Worth the Candle manages to take this premise and elevate it. It is by far the best-written example of the genre I’ve read, not only from the quality of the writing, but in the sheer creativity of the world and the depth of the character exploration.

The teen protagonist finds himself quickly teaming up with two gorgeous women early on, but their relationships are not anywhere close to the typical harem shenanigans. They feel like actual developing relationships between somewhat sketchy individuals who are trying to work together for common interests, but don’t just immediately fall into their stereotypical roles, and have to learn how to trust one another, organically over time.

The world building is great. I have always had a fascination with stories about authors interacting with the worlds of their own creation in a more grounded way, and this is an interesting take on it, where Jun recognizes some aspects of the world, but the world is different enough he’s still thrown for a loop. Three books in, the world feels large and a live, and definitely distinct from the Standard Fantasy Setting I’ve long gotten tired of. Moreover, their are numerous magic systems at play throughout the setting, and its always interesting to see a new kind of magic, and all the clever magical items that get revealed throughout the adventure.
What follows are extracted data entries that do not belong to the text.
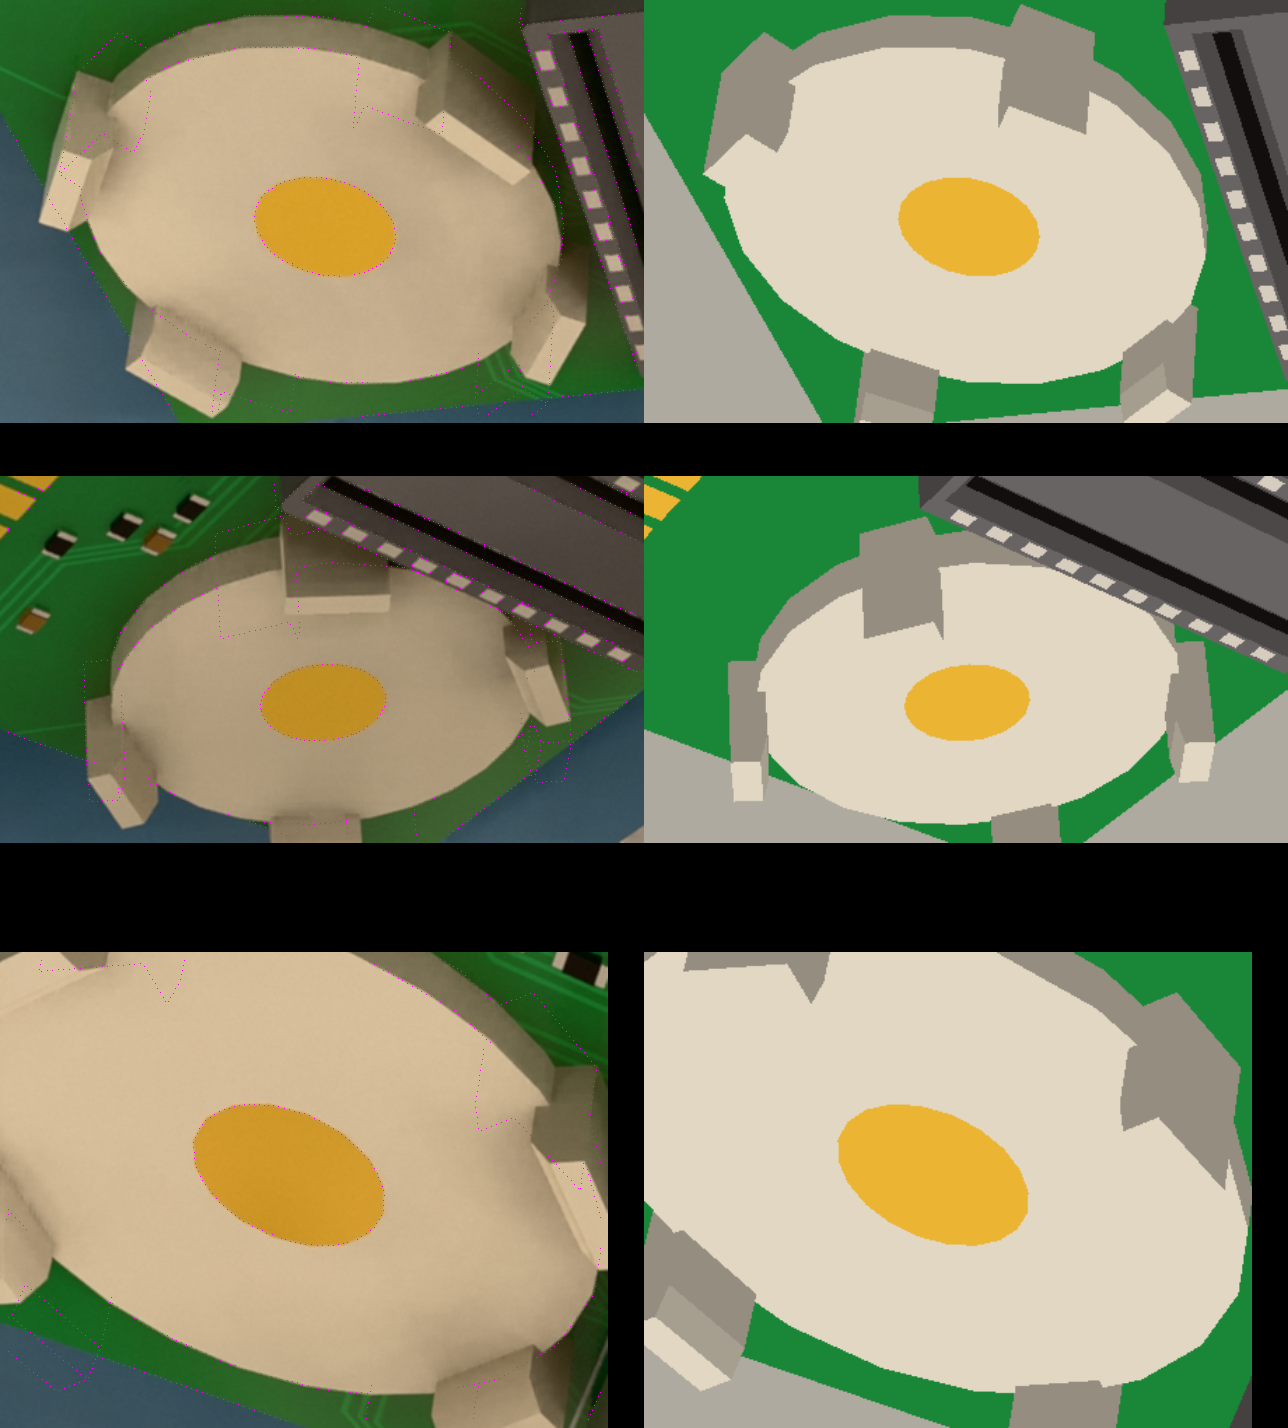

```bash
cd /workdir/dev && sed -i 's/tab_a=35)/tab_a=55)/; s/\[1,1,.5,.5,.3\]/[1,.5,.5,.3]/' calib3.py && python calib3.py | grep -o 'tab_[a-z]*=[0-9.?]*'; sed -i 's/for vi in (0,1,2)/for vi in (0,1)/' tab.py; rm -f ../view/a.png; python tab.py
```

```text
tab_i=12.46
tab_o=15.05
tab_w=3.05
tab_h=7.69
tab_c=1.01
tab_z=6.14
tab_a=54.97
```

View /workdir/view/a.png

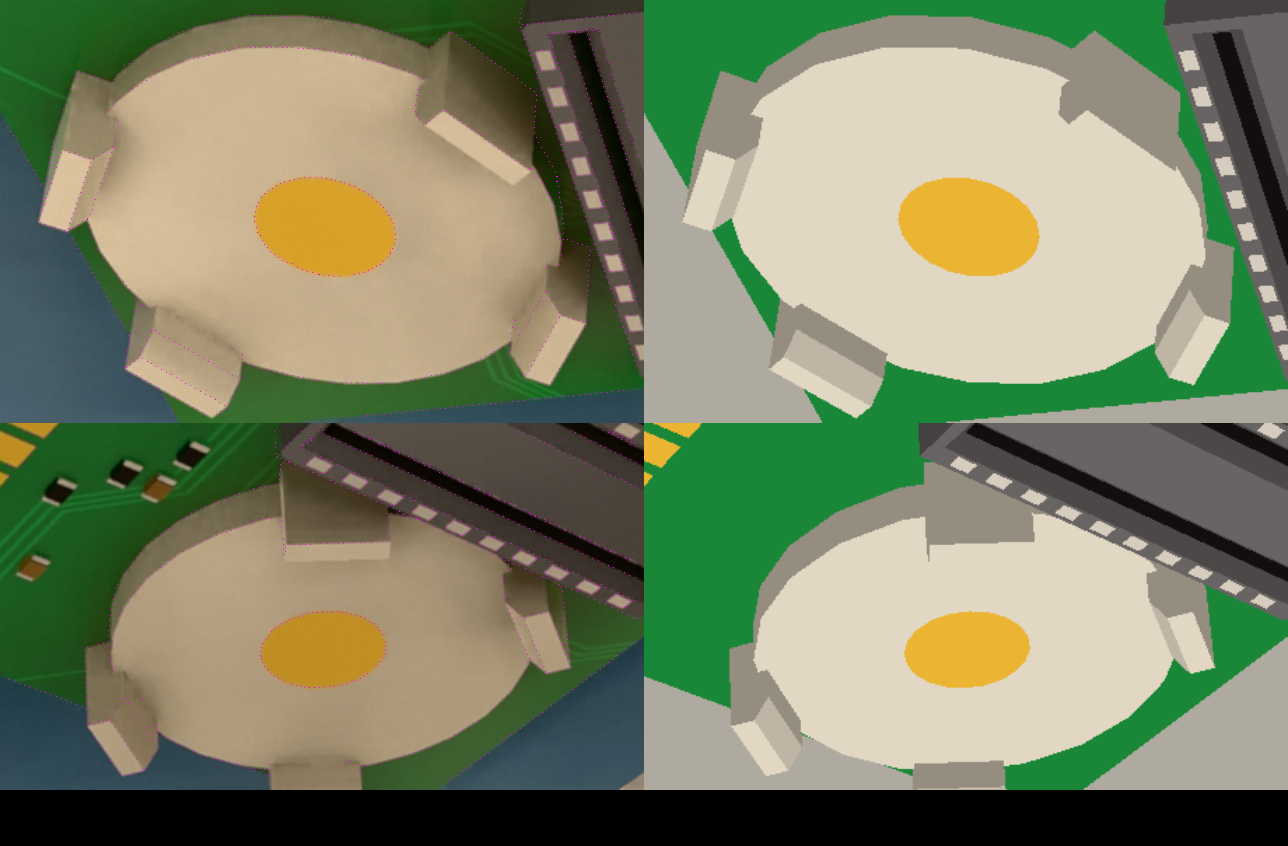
Another nice touch is Juniper’s frequent recollections of his time with his friends, their DnD sessions, and the tragic death of his best friend months before his sudden fall into this fantasy adventure. These flashbacks act as both a way to expand on Jun’s backstory, but also ruminate on the nature of storytelling, dungeon mastering, and campaign building, and literary symbolism.

I’m having a hard time thinking of anything to complain about. The first Book of the story, about 14 chapters, did actually turn me off a little at first, because it does start off as a pretty straightforward "dungeon crawly" trek through an interesting, but kind of gamey arc. Even here, though, this was about the time I was realizing I didn’t like LitRPGs very much, so that bias was probably sinking in. I’m glad I pushed through and kept reading, because Book Two is where the good stuff really starts to hit.

Otherwise, some people might not enjoy how much the main character spends the story analyzing his situation, and characters discussing how to min-max his gamey level-up powers. I admit that was part of the tough sell for me at first, but after the first Book, I feel like it doesn’t come up nearly as much as in other LitRPG stories, and certainly doesn’t feel as intrusive.

This combination of great worldbuilding, rich characters, and ruminations on storytelling, all written with a literary quality above the usual LitRPG/Light Novel fair I’ve read previously, has elevated this to my top three web serials. Check it out if you like a good fantasy story, and definitely check it out if LitRPGs are your thing.